The classical thermodynamic doesn't resolve the arrow of time problem, but confuses it even further: according to the 2nd law of thermodynamic the future is more deterministic than the past; however, we seem to remember past rather than the future.
However, there have been some interesting development in the last 5 years or so, relating some I would say philosophical issues of quantum mechanics with the arrow of time of statistical physics. An easy review is available here, and a more detailed one in the original article it references. There are many very interesting philosophical question arising from that work, a possible resolution of the arrow of time problem being one of them.
EDIT: an explanation for the 1st paragraph above. Here's what I meant:
The 2nd law of thermodynamics precludes one from knowing some things from the past. If you mixed hot water and cold water you cannot later tell from measuring the temperature of the mix how cold was cold water and how hot was the hot one. However, the future remains deterministic: you can predict the temperature of the mix by measuring the ingredients before mixing them. In a matter of speaking, the law of thermodynamics allow more knowledge of the future from the present state than knowledge of the past, also based solely on the present state.
The human experience is kind of opposite: in our present state we remember the past, but we cannot directly "remember" the future.
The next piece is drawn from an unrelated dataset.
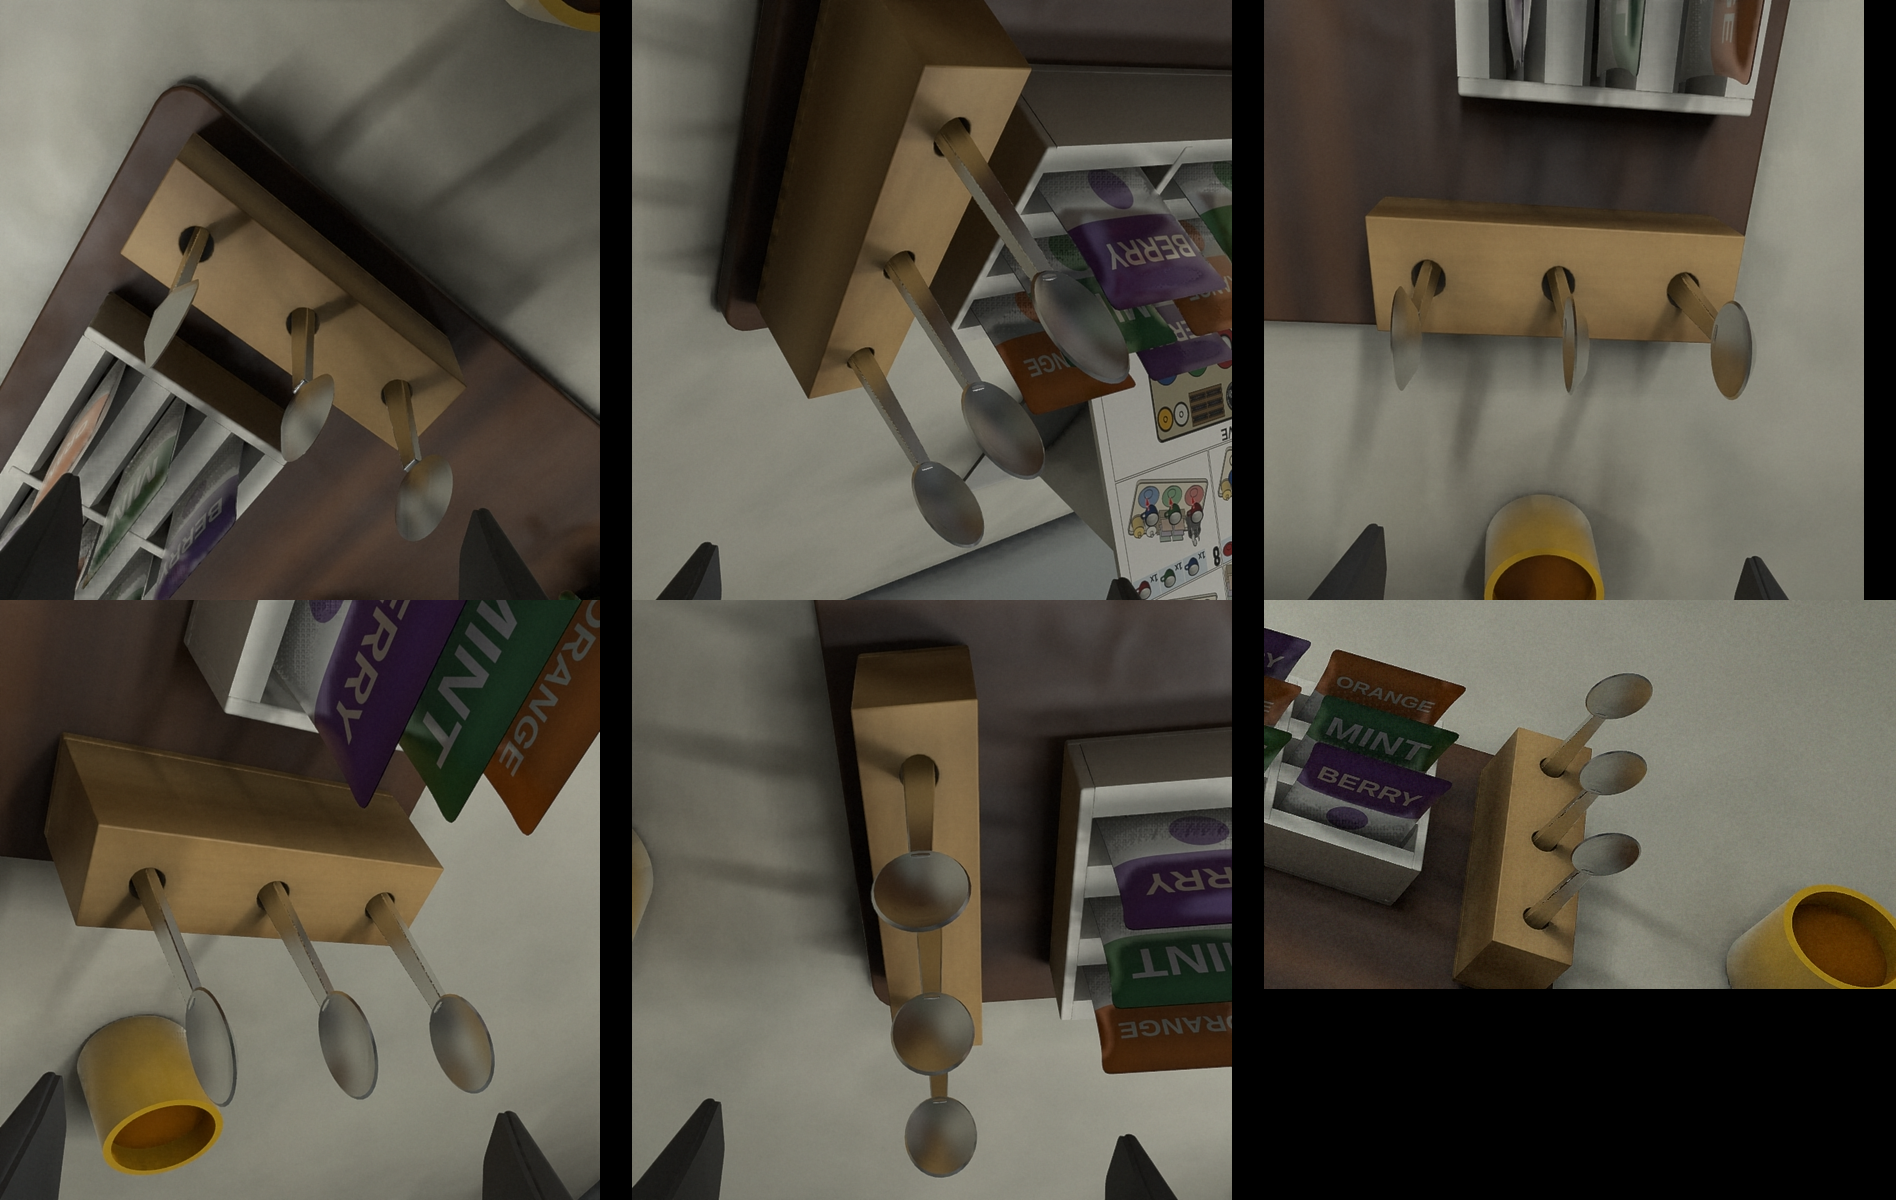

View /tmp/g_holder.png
We can predict certain things, with varying degrees of certainty, but almost never with the same clarity as we remember the past.
Thus we have the Arrow of Time enigma: the basic laws of mechanics are deterministic; the laws of thermodynamics (which is based in small scale on the laws of mechanics) are suddenly non-deterministic in "hiding past, not future" sort of way; and the human experience, as well as the desire for the existence of free will, calls for non-determinism in "hiding future, not the past" sort of way.
The "Quantum Arrow of Time" article I quoted attempts to resolve this problem.